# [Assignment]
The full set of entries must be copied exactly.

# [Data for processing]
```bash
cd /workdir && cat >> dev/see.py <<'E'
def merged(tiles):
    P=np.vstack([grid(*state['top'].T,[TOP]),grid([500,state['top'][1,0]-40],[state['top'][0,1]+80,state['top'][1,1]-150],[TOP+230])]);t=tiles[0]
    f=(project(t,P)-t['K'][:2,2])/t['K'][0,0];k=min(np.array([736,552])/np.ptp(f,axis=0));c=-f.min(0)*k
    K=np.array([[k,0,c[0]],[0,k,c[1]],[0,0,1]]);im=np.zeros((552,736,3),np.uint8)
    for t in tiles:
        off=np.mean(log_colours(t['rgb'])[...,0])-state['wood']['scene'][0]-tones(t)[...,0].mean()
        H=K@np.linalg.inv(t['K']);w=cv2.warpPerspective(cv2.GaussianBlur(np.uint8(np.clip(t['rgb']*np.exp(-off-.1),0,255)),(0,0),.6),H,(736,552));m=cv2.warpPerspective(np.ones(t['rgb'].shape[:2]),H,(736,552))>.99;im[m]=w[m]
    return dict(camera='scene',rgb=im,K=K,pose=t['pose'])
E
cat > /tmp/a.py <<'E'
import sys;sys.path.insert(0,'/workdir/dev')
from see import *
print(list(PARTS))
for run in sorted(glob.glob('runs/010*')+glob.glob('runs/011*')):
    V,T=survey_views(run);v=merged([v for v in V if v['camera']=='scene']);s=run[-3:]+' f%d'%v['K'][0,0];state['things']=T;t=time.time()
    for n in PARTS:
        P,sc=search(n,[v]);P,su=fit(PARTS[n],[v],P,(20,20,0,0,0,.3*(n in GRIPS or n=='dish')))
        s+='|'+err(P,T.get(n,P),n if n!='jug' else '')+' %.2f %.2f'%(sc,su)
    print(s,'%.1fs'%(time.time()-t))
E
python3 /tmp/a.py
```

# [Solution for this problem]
```bash
cd /workdir && cat >> dev/see.py <<'E'
def merged(tiles):
    P=np.vstack([grid(*state['top'].T,[TOP]),grid([500,state['top'][1,0]-40],[state['top'][0,1]+80,state['top'][1,1]-150],[TOP+230])]);t=tiles[0]
    f=(project(t,P)-t['K'][:2,2])/t['K'][0,0];k=min(np.array([736,552])/np.ptp(f,axis=0));c=-f.min(0)*k
    K=np.array([[k,0,c[0]],[0,k,c[1]],[0,0,1]]);im=np.zeros((552,736,3),np.uint8)
    for t in tiles:
        off=np.mean(log_colours(t['rgb'])[...,0])-state['wood']['scene'][0]-tones(t)[...,0].mean()
        H=K@np.linalg.inv(t['K']);w=cv2.warpPerspective(cv2.GaussianBlur(np.uint8(np.clip(t['rgb']*np.exp(-off-.1),0,255)),(0,0),.6),H,(736,552));m=cv2.warpPerspective(np.ones(t['rgb'].shape[:2]),H,(736,552))>.99;im[m]=w[m]
    return dict(camera='scene',rgb=im,K=K,pose=t['pose'])
E
cat > /tmp/a.py <<'E'
import sys;sys.path.insert(0,'/workdir/dev')
from see import *
print(list(PARTS))
for run in sorted(glob.glob('runs/010*')+glob.glob('runs/011*')):
    V,T=survey_views(run);v=merged([v for v in V if v['camera']=='scene']);s=run[-3:]+' f%d'%v['K'][0,0];state['things']=T;t=time.time()
    for n in PARTS:
        P,sc=search(n,[v]);P,su=fit(PARTS[n],[v],P,(20,20,0,0,0,.3*(n in GRIPS or n=='dish')))
        s+='|'+err(P,T.get(n,P),n if n!='jug' else '')+' %.2f %.2f'%(sc,su)
    print(s,'%.1fs'%(time.time()-t))
E
python3 /tmp/a.py
```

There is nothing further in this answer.